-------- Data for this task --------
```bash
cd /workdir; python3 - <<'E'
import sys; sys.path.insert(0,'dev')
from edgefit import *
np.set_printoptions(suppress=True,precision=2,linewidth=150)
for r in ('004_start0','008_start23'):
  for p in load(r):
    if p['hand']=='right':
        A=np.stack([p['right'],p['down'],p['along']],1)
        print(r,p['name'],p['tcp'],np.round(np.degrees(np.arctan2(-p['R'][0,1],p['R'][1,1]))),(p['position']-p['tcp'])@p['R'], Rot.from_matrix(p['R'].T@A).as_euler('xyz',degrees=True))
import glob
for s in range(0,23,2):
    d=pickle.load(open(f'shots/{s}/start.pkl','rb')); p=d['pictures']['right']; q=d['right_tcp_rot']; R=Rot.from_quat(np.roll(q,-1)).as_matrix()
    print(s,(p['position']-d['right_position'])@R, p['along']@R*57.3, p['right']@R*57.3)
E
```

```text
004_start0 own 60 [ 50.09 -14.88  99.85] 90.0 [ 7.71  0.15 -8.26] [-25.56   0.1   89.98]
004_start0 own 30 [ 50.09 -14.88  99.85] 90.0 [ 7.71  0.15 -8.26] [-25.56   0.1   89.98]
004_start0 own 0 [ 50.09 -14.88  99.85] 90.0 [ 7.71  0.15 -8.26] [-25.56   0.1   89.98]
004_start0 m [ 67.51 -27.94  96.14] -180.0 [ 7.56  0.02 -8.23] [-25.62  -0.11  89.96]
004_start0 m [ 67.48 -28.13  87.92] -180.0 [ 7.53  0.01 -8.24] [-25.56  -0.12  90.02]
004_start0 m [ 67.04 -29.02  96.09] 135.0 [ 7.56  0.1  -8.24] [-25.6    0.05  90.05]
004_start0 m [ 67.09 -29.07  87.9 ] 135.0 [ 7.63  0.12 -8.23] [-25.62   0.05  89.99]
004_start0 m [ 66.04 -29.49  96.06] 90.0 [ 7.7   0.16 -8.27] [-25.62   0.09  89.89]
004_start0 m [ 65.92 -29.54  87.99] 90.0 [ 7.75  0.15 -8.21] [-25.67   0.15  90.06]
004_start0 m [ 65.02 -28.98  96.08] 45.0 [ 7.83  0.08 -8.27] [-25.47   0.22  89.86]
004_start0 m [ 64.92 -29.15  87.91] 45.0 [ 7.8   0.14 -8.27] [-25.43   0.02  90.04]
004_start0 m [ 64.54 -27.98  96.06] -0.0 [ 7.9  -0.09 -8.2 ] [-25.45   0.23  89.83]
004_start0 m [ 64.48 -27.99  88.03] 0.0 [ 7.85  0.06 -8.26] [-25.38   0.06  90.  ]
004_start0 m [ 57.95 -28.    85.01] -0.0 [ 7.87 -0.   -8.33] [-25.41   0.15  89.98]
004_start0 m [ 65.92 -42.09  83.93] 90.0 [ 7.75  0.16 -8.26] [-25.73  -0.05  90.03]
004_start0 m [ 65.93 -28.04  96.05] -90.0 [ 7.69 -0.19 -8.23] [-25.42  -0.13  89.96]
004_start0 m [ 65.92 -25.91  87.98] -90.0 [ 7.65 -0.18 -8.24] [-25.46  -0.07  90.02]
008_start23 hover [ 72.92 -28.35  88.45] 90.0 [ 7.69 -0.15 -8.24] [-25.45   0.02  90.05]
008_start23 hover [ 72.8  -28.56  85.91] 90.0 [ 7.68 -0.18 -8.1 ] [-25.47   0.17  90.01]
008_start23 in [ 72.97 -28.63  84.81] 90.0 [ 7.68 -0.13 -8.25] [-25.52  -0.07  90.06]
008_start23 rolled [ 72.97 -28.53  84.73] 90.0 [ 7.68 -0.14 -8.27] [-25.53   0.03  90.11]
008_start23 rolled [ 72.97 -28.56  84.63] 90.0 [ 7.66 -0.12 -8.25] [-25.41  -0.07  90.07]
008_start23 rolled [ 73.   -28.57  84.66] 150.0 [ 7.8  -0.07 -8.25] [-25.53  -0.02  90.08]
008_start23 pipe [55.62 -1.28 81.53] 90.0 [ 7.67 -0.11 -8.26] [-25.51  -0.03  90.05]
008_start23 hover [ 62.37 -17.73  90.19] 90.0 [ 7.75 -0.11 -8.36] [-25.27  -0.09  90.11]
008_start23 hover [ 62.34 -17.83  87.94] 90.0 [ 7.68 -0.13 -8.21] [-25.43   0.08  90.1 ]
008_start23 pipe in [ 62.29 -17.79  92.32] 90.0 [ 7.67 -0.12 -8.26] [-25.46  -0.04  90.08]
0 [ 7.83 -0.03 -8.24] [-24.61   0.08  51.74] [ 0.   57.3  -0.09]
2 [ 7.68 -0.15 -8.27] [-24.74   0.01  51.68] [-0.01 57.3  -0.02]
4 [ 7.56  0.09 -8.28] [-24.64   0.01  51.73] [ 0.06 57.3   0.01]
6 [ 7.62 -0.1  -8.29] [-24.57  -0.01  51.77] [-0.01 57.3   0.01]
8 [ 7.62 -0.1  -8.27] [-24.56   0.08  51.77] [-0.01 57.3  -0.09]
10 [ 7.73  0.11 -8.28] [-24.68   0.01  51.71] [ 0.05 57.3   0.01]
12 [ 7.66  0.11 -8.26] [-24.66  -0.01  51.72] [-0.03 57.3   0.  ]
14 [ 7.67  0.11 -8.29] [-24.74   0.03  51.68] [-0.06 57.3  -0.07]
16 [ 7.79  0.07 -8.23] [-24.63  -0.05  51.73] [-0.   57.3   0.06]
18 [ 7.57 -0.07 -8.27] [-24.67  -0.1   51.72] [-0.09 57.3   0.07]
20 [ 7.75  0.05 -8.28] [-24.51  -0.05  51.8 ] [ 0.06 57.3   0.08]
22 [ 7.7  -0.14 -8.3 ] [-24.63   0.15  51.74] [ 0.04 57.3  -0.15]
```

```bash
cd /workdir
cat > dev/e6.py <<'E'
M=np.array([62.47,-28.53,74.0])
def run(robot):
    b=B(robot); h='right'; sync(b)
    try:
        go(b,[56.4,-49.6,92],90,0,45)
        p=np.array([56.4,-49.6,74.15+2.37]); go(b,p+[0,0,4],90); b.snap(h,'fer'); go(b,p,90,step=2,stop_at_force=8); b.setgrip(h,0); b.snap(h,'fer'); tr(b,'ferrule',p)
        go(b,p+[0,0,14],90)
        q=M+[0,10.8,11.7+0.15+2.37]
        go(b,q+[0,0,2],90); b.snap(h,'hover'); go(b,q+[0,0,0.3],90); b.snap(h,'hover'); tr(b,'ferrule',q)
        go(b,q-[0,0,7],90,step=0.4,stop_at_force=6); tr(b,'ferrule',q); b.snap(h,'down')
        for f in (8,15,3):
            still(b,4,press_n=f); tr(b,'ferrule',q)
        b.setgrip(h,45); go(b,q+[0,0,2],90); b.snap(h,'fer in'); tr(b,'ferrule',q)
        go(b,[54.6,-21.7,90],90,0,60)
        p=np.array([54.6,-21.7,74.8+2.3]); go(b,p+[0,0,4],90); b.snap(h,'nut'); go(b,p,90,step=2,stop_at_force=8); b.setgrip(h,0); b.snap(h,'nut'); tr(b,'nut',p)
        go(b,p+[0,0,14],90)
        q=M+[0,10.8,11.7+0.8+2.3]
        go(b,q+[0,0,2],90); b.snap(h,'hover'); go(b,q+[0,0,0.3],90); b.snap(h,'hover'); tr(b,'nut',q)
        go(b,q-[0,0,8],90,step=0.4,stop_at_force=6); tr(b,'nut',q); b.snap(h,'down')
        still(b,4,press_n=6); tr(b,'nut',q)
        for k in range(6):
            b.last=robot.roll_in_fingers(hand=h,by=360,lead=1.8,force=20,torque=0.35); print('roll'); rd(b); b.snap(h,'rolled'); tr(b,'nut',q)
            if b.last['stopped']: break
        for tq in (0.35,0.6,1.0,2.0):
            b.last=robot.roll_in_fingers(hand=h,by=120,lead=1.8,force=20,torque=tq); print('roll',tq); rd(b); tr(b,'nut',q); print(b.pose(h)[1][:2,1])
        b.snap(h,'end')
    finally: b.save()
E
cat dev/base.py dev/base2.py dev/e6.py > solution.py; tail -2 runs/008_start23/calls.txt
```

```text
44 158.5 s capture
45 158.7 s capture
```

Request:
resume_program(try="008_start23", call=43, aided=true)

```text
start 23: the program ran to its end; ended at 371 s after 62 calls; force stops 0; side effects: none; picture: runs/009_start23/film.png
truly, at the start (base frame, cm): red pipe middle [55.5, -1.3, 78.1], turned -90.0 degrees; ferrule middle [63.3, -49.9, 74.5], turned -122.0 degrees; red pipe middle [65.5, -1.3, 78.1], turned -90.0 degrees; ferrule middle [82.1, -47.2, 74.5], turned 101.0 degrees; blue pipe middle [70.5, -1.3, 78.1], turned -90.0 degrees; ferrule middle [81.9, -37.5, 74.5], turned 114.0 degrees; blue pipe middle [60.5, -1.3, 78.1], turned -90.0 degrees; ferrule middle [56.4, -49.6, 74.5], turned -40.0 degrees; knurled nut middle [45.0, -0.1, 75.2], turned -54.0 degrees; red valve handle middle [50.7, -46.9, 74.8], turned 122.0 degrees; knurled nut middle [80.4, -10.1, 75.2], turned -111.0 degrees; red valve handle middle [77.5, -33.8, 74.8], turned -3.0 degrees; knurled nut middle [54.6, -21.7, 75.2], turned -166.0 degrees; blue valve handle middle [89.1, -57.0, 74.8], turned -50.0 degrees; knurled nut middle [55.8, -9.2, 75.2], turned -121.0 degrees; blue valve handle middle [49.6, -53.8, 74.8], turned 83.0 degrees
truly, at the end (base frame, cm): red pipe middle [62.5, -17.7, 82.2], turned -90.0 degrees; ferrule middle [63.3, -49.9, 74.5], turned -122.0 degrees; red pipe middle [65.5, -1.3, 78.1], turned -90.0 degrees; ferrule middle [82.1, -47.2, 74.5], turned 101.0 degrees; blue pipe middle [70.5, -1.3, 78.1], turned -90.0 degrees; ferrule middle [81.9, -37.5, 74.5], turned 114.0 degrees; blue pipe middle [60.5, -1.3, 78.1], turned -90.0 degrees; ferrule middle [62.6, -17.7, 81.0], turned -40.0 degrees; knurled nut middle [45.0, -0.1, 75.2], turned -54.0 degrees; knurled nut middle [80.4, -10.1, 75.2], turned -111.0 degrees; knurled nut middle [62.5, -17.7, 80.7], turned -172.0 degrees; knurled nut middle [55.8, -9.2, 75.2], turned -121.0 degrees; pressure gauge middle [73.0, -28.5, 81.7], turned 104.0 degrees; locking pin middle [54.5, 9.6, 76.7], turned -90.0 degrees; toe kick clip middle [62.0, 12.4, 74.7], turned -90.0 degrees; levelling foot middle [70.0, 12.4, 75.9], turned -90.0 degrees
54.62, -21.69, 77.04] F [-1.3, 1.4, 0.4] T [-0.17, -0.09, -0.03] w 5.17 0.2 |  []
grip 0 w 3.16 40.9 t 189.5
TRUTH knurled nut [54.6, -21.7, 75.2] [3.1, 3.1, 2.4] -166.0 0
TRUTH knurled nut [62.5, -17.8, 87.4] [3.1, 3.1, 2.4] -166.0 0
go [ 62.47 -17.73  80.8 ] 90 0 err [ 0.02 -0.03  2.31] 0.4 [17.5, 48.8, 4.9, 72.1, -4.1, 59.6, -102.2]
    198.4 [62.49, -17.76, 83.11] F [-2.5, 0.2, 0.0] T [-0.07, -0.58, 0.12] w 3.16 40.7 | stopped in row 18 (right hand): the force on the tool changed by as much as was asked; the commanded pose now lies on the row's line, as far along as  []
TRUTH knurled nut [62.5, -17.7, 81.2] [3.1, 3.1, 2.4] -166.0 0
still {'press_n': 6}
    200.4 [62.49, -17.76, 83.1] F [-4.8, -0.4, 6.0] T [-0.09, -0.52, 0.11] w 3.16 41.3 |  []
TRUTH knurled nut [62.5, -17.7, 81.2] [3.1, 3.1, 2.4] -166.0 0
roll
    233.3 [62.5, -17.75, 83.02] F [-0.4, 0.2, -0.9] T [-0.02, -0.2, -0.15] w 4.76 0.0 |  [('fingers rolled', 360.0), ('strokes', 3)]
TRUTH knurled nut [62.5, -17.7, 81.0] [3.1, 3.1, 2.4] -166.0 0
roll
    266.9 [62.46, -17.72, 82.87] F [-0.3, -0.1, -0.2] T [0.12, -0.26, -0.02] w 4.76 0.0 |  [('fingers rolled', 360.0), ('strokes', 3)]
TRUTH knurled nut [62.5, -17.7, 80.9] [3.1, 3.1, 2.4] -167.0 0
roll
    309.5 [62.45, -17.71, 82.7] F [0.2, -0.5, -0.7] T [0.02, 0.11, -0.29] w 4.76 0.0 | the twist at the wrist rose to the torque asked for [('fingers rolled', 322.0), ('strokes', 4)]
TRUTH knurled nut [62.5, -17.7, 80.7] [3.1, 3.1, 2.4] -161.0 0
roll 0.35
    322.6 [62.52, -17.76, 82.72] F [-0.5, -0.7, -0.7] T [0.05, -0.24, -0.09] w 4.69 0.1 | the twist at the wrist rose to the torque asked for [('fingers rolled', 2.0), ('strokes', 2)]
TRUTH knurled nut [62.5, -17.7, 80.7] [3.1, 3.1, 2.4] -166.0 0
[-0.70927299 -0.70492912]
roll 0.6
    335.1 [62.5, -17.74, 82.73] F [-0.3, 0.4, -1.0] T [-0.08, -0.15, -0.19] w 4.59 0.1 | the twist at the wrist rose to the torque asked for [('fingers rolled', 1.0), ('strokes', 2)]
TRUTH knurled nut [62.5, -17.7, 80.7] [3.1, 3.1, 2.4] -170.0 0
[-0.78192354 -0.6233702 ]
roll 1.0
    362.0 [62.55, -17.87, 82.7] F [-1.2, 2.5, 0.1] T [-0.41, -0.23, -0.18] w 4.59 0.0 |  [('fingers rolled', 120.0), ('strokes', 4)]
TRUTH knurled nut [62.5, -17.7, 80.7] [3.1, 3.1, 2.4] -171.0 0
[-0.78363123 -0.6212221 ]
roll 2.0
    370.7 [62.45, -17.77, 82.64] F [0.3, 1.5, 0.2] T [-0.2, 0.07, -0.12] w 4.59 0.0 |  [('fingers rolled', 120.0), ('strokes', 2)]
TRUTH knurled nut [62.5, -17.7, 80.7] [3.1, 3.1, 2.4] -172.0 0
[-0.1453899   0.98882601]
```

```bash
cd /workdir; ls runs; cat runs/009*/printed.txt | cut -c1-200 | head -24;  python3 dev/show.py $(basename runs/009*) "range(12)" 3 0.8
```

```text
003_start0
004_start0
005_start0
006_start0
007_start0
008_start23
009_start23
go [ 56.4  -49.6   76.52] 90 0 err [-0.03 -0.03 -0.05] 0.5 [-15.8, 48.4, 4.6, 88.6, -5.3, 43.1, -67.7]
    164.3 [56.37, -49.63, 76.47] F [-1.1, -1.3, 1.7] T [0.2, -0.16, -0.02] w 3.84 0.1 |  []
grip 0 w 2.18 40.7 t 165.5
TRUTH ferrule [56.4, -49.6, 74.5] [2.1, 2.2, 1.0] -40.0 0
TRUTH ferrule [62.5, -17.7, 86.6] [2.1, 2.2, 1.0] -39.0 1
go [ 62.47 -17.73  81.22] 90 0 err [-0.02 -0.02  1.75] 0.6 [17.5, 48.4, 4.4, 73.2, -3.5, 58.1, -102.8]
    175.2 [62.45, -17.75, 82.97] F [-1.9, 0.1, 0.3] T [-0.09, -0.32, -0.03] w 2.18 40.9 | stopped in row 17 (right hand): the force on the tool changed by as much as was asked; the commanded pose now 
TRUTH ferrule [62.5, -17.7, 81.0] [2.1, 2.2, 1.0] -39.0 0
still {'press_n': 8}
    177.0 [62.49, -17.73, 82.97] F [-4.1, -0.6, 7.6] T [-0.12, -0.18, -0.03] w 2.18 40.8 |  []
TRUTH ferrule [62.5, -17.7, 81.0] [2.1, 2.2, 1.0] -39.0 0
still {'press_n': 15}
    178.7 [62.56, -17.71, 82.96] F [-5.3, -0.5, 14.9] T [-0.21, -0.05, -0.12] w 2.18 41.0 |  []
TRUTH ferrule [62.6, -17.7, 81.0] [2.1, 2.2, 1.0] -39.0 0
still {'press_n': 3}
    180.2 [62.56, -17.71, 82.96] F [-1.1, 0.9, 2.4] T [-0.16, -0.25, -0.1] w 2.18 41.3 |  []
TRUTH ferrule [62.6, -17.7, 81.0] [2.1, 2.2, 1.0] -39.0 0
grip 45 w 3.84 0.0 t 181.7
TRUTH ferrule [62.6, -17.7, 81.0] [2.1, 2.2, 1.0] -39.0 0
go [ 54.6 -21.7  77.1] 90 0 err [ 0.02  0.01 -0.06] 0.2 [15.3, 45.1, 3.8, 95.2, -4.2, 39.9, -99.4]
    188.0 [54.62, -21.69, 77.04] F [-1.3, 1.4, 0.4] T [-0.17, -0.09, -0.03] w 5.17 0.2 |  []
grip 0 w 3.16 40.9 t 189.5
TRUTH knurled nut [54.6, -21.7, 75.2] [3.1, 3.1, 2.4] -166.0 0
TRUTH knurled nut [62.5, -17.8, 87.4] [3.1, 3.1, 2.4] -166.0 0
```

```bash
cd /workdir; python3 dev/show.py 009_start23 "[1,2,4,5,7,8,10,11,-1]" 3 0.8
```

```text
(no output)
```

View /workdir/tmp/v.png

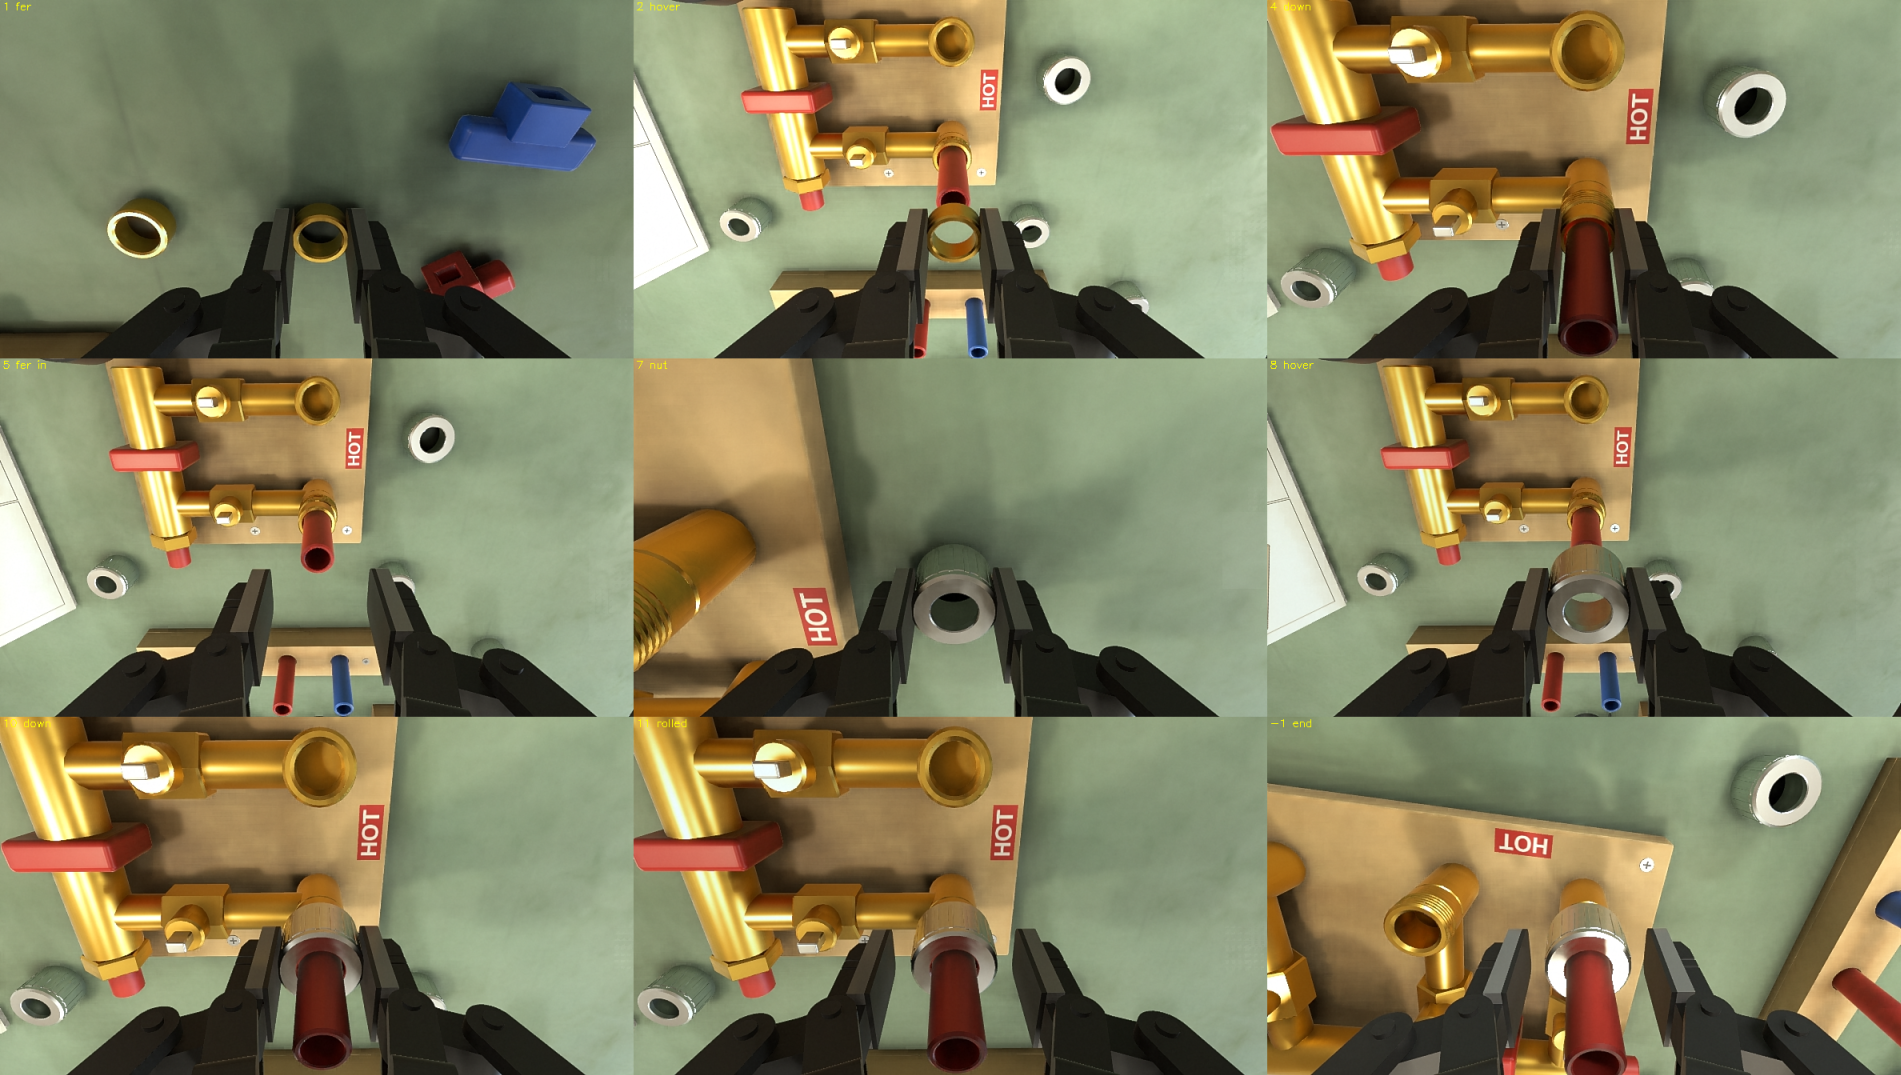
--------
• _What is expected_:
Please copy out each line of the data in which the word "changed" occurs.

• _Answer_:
    198.4 [62.49, -17.76, 83.11] F [-2.5, 0.2, 0.0] T [-0.07, -0.58, 0.12] w 3.16 40.7 | stopped in row 18 (right hand): the force on the tool changed by as much as was asked; the commanded pose now lies on the row's line, as far along as  []
    175.2 [62.45, -17.75, 82.97] F [-1.9, 0.1, 0.3] T [-0.09, -0.32, -0.03] w 2.18 40.9 | stopped in row 17 (right hand): the force on the tool changed by as much as was asked; the commanded pose now 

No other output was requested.